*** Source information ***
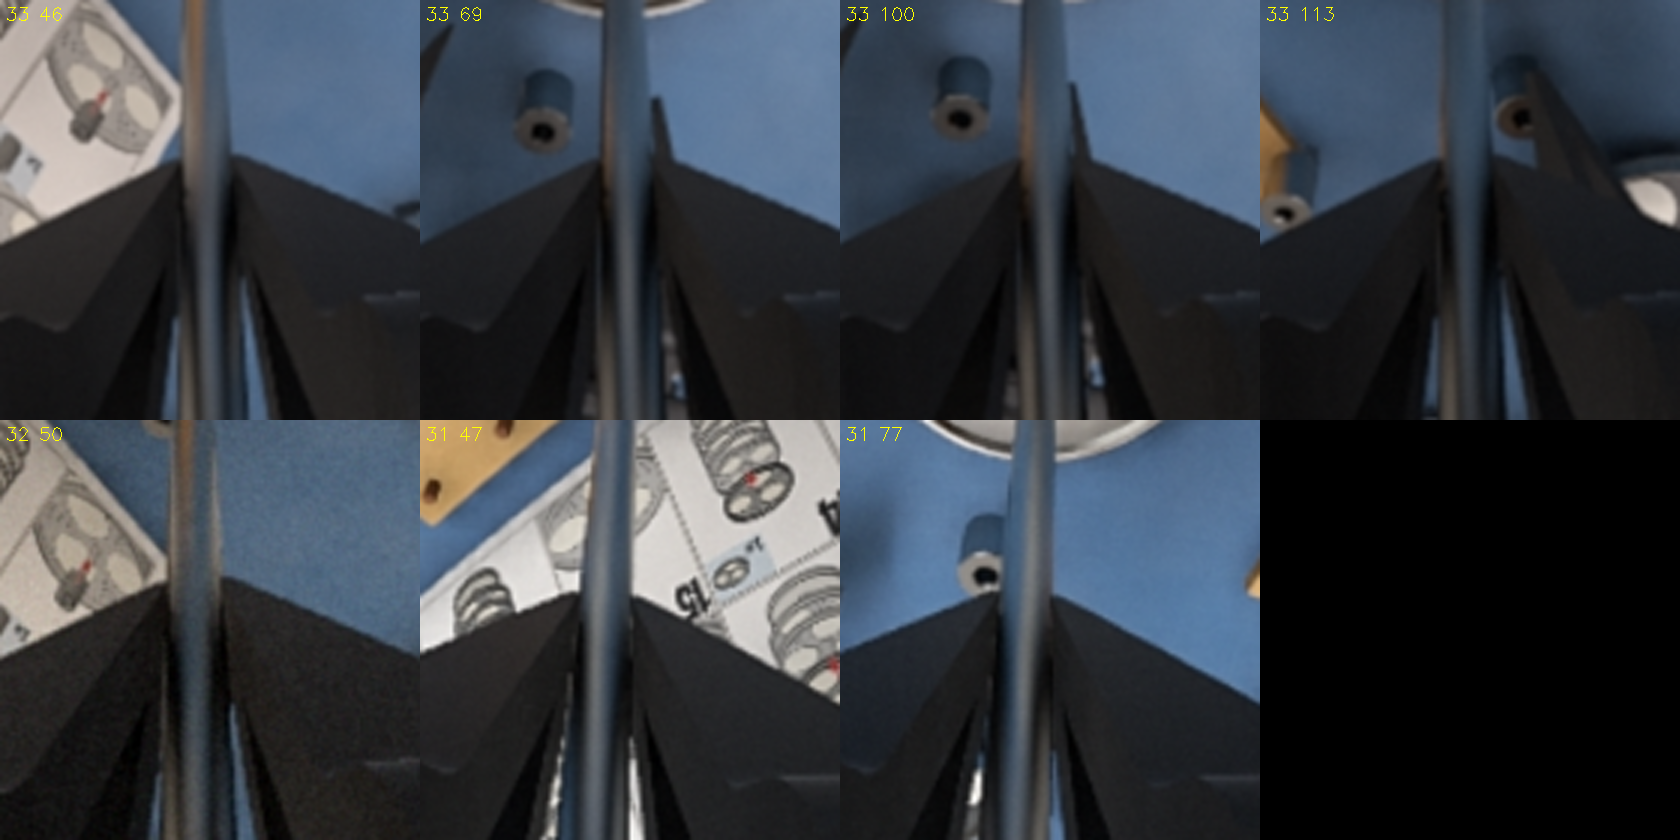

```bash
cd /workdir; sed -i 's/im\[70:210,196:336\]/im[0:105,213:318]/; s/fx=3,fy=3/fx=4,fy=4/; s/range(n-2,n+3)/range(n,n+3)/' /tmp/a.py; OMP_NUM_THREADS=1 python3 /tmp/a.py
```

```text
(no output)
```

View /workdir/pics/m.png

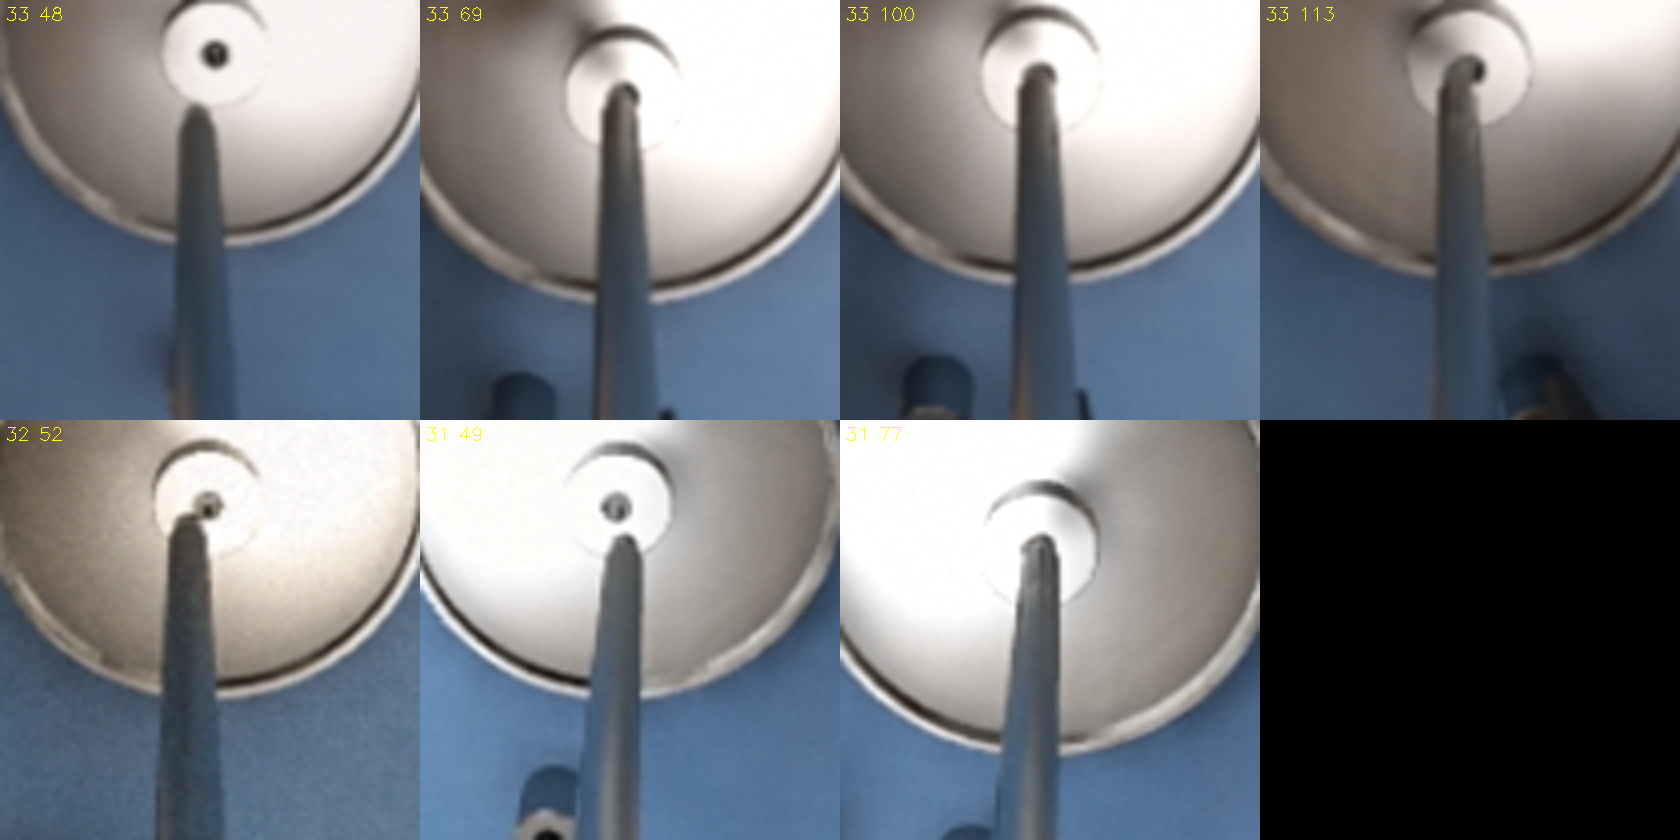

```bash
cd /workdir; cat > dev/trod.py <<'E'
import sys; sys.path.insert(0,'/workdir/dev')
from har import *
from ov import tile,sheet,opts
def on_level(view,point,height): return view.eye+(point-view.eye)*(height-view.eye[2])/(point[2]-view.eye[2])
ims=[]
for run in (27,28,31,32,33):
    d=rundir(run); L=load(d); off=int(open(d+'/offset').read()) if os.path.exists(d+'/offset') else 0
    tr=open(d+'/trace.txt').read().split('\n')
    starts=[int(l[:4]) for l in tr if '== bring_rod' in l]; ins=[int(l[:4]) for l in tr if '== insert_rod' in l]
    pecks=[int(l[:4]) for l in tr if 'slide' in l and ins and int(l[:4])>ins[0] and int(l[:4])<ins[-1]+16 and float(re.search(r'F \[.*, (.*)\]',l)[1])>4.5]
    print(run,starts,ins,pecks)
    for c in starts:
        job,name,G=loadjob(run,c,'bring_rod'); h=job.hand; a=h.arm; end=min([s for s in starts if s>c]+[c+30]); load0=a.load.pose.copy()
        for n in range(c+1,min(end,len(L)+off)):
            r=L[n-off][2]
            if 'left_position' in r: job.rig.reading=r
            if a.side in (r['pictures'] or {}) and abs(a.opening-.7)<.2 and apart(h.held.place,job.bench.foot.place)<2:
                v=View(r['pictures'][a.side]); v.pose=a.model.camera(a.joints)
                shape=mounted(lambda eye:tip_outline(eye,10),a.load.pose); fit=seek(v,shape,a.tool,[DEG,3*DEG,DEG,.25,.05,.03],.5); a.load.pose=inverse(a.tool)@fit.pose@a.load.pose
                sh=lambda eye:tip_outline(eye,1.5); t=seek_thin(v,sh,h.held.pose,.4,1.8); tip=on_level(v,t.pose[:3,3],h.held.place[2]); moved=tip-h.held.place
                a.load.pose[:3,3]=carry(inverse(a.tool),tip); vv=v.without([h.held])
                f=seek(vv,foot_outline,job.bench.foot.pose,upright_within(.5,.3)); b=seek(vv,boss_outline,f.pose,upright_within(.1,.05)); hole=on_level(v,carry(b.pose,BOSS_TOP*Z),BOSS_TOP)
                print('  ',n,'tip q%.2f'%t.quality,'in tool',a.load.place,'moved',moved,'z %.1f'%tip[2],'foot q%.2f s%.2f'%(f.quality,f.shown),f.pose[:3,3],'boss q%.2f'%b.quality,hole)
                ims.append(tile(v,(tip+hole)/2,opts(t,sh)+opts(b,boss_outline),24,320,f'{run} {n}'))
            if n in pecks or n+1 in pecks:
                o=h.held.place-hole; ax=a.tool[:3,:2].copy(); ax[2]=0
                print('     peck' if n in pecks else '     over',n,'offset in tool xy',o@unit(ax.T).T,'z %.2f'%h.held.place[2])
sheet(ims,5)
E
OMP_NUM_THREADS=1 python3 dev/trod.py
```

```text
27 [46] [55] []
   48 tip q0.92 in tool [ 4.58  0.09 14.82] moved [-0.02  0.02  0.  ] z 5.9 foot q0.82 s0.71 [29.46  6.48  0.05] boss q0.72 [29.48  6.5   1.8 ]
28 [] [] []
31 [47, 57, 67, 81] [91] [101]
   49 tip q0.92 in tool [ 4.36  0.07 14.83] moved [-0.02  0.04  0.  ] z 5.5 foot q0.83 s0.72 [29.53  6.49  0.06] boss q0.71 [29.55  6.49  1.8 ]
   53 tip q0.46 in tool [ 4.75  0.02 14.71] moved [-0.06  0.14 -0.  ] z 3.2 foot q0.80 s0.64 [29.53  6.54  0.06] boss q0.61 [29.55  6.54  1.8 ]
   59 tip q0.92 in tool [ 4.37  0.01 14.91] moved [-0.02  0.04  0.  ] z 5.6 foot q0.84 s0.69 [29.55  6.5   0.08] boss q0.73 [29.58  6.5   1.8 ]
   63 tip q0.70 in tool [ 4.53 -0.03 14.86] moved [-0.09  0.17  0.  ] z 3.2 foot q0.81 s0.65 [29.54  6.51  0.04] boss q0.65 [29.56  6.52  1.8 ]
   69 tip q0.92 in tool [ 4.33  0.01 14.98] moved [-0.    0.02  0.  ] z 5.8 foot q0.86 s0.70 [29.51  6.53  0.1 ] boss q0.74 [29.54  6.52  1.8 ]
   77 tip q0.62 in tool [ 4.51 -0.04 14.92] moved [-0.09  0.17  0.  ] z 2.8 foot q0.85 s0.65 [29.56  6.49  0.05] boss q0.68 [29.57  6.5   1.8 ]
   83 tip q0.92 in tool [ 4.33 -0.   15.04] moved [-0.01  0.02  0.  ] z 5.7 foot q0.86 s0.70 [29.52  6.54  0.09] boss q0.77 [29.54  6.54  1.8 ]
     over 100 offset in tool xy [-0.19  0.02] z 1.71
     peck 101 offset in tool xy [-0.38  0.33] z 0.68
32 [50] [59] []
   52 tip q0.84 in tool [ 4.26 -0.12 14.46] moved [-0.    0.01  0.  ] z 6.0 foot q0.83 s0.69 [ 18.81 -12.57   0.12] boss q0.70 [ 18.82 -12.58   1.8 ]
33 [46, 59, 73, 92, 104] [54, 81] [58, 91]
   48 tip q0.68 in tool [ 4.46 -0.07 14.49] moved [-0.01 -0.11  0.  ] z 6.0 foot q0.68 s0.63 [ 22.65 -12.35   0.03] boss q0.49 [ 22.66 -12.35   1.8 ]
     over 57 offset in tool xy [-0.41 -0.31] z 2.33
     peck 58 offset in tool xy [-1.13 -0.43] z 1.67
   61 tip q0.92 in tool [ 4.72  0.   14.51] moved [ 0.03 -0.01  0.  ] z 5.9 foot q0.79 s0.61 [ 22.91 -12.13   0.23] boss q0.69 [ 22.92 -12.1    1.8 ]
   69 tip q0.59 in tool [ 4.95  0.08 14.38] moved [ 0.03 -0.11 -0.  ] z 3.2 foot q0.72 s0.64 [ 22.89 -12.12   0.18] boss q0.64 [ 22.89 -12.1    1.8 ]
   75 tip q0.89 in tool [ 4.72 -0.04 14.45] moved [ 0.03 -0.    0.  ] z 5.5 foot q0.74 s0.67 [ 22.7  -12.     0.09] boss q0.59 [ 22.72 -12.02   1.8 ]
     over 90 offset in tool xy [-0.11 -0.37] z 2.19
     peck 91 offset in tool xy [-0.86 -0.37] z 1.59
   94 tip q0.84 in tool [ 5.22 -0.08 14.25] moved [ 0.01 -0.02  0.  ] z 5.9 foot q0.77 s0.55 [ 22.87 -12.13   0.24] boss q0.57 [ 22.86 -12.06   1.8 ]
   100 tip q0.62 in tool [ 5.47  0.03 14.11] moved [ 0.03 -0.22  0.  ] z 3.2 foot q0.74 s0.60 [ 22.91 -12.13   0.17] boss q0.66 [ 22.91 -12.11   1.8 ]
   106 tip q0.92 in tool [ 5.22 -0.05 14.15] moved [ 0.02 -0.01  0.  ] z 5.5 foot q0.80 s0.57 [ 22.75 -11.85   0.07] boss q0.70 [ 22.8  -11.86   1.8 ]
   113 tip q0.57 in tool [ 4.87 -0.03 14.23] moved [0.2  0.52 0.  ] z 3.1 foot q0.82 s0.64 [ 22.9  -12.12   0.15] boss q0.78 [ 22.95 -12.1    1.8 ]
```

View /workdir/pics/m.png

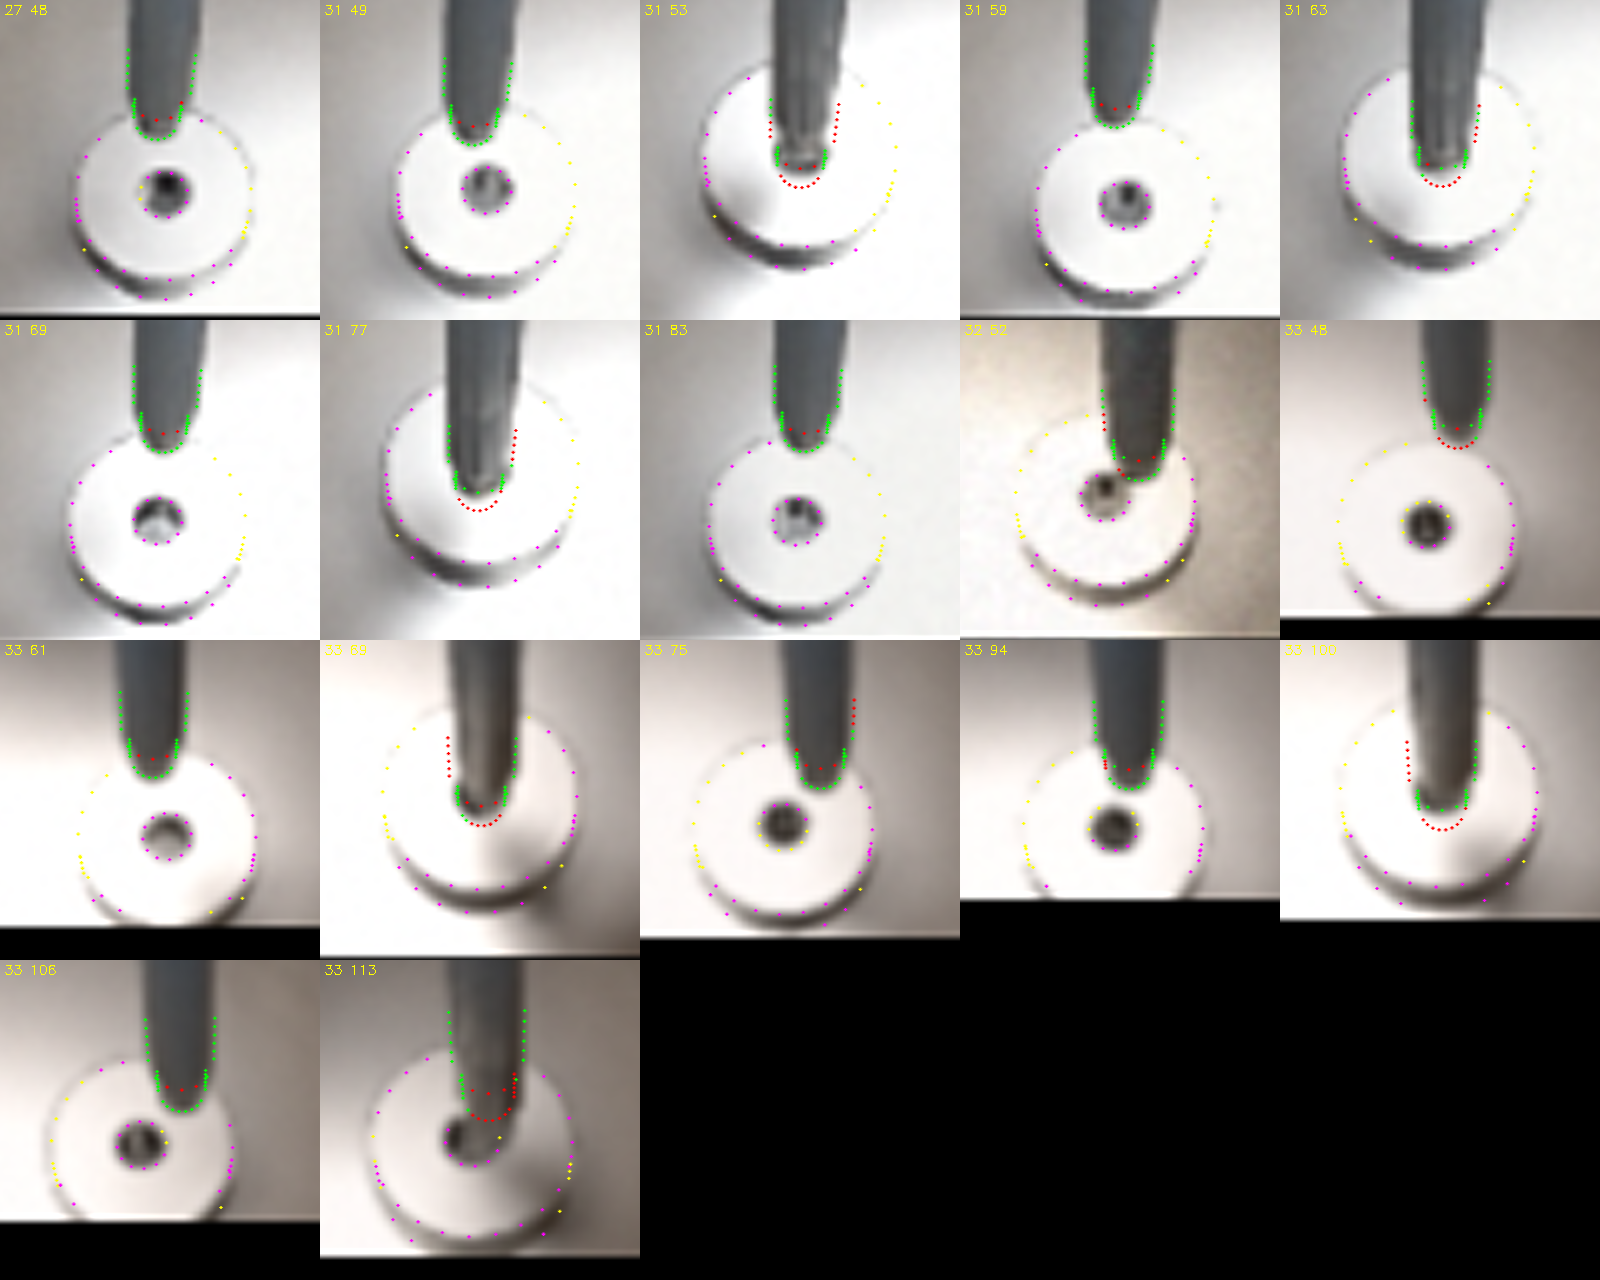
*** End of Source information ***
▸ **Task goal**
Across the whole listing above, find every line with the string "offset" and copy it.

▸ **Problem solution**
    d=rundir(run); L=load(d); off=int(open(d+'/offset').read()) if os.path.exists(d+'/offset') else 0
                print('     peck' if n in pecks else '     over',n,'offset in tool xy',o@unit(ax.T).T,'z %.2f'%h.held.place[2])
     over 100 offset in tool xy [-0.19  0.02] z 1.71
     peck 101 offset in tool xy [-0.38  0.33] z 0.68
     over 57 offset in tool xy [-0.41 -0.31] z 2.33
     peck 58 offset in tool xy [-1.13 -0.43] z 1.67
     over 90 offset in tool xy [-0.11 -0.37] z 2.19
     peck 91 offset in tool xy [-0.86 -0.37] z 1.59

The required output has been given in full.